We human primates evolved and innovated extreme flexibility of body and mind, partly because we grow flesh around, instead of within, a bony framework. Yet we envy and copy the crusty, scaly or shelly attire of many biological predecessors.
Who sports the best exoskeleton?
Echinoderms grow some of the most fancy and flashy. Mollusks grow plenty of ornate, effective examples.
According the California Museum of Paleontology website, arthropods have advanced within their chitinous armor to become the real rulers of our world. Three fourths of all known living organisms are arthropods, the article states.
Other chordates besides humans, such as the turtle, hedgehog, and bony fishes have revisited exoskeletal defense systems with great success.

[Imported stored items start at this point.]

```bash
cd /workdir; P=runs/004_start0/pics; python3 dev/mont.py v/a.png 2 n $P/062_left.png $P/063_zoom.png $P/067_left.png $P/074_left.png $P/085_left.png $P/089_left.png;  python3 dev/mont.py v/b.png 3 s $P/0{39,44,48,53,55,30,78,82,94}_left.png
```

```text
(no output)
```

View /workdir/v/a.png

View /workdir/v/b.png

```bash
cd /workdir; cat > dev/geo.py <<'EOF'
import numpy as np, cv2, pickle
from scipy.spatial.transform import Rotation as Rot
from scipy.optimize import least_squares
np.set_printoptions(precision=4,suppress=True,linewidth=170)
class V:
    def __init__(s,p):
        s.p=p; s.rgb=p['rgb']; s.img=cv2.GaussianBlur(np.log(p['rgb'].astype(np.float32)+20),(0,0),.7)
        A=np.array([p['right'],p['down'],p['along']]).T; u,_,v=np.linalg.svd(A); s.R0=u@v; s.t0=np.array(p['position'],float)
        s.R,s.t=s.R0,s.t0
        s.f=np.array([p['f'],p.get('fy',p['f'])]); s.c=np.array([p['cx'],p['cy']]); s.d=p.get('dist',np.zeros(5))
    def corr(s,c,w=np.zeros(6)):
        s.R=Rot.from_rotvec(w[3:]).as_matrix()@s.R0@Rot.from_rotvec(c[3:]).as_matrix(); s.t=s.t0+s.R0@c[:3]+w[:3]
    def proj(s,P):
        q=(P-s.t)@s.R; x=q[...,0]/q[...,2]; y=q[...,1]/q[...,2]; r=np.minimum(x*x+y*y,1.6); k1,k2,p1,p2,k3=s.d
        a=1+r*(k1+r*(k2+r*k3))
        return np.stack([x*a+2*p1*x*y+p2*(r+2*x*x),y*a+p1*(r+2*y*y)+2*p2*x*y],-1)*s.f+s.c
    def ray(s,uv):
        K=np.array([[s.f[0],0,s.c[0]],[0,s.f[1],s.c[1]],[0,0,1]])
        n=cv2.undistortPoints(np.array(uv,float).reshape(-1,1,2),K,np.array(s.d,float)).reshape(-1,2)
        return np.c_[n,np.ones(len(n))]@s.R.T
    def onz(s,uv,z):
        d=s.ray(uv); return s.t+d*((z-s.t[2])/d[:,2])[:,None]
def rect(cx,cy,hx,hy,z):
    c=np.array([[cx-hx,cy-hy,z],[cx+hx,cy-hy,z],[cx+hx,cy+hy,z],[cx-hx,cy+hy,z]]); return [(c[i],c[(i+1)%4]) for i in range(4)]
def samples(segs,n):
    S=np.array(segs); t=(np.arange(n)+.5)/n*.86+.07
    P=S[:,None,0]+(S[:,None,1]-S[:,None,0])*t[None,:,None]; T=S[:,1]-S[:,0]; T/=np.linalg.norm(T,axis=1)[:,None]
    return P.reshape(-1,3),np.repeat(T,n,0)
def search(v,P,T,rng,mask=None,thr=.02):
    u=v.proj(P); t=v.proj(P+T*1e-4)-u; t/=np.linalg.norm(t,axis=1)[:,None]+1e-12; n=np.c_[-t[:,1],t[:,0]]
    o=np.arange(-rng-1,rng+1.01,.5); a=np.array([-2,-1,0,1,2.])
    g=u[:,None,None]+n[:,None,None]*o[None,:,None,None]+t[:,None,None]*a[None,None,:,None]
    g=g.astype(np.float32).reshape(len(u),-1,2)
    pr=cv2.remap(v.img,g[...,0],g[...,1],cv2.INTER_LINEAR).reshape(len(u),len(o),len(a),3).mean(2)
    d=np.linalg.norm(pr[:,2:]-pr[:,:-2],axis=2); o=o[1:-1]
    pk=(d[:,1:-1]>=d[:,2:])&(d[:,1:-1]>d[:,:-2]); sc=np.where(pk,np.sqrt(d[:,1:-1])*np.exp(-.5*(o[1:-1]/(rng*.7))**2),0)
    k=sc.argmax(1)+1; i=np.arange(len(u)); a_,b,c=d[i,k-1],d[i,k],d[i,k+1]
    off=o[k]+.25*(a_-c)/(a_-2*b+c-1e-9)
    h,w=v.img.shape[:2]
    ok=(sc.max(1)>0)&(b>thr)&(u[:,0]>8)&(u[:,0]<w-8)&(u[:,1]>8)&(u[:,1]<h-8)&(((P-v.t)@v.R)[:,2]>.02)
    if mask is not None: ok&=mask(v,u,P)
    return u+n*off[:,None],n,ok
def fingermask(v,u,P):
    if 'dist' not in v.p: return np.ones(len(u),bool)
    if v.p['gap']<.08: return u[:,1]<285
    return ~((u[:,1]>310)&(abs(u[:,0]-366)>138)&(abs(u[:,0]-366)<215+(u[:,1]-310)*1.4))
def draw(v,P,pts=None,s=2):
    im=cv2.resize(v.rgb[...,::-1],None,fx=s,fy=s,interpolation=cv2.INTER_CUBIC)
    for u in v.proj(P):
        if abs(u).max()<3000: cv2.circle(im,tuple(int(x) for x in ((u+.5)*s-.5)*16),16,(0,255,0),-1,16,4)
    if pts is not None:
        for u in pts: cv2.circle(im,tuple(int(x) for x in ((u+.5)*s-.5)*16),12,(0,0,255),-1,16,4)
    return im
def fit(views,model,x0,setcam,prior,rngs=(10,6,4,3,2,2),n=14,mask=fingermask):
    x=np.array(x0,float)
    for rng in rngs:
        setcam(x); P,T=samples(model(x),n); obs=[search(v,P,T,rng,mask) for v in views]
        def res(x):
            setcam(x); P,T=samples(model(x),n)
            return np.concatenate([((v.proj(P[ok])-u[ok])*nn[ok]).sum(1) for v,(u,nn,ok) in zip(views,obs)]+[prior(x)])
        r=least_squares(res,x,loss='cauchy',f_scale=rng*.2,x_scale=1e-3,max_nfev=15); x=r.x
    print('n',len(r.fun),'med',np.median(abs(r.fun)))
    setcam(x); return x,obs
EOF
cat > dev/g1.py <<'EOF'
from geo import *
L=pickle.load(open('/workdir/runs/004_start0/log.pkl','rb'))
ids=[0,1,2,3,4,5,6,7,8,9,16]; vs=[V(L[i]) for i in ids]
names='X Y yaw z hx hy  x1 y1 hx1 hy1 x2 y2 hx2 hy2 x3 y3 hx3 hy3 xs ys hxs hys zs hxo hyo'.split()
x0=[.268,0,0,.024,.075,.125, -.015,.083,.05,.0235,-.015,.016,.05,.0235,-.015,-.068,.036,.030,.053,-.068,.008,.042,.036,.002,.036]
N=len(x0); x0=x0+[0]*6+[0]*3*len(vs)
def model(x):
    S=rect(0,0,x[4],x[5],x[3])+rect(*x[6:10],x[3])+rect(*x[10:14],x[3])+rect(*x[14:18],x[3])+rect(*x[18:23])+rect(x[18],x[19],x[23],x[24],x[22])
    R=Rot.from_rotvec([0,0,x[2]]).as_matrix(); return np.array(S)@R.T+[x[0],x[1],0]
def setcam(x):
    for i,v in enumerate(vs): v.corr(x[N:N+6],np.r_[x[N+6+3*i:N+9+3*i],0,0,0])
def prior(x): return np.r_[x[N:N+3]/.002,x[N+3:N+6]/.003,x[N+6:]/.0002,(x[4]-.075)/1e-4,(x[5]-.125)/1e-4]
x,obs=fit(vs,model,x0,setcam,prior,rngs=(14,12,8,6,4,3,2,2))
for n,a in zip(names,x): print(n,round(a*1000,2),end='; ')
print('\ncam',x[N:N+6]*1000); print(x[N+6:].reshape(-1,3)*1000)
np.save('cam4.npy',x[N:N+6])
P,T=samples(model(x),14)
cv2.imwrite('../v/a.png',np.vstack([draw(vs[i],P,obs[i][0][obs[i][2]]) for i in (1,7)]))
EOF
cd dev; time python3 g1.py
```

Both exoskeletons and endoskeletons have advantages and disadvantages, but humans, as the most flexible living beings on earth, have merged ingenious "both/and" capabilities with insistent "do and/or die" attitudes since prehistoric days, and surged in shield inventing ever since.
This print by Gideon Algernon Mantell titled "Battle of the Trilobites" pokes fun at these human nature traits (and the results).
Still, materials scientists at MIT are studying the "scaly-foot" gastropod, Crysomallon squamiferum, hoping to design new and improved battle armor based upon features of its nearly uncrushable, tri-layered shell. The research team is planning to pick up shell construction tips, with military applications, from many armored animals in future projects.
However high-tech portable or mobile protection can serve peaceful or adventurous purposes just as well. HplusMagazine reports that the robotic exoskeletons being developed by the US Department of Defense to give soldiers a boost might become available for medical and recreational uses soon.
Now, I am pausing to imagine some of the relief, fun and trouble those advances could bring.
Have you ever wished you had a natural or high-tech exoskeleton? Have you ever dreamed of running, flying or swimming in powered armor? Do tell!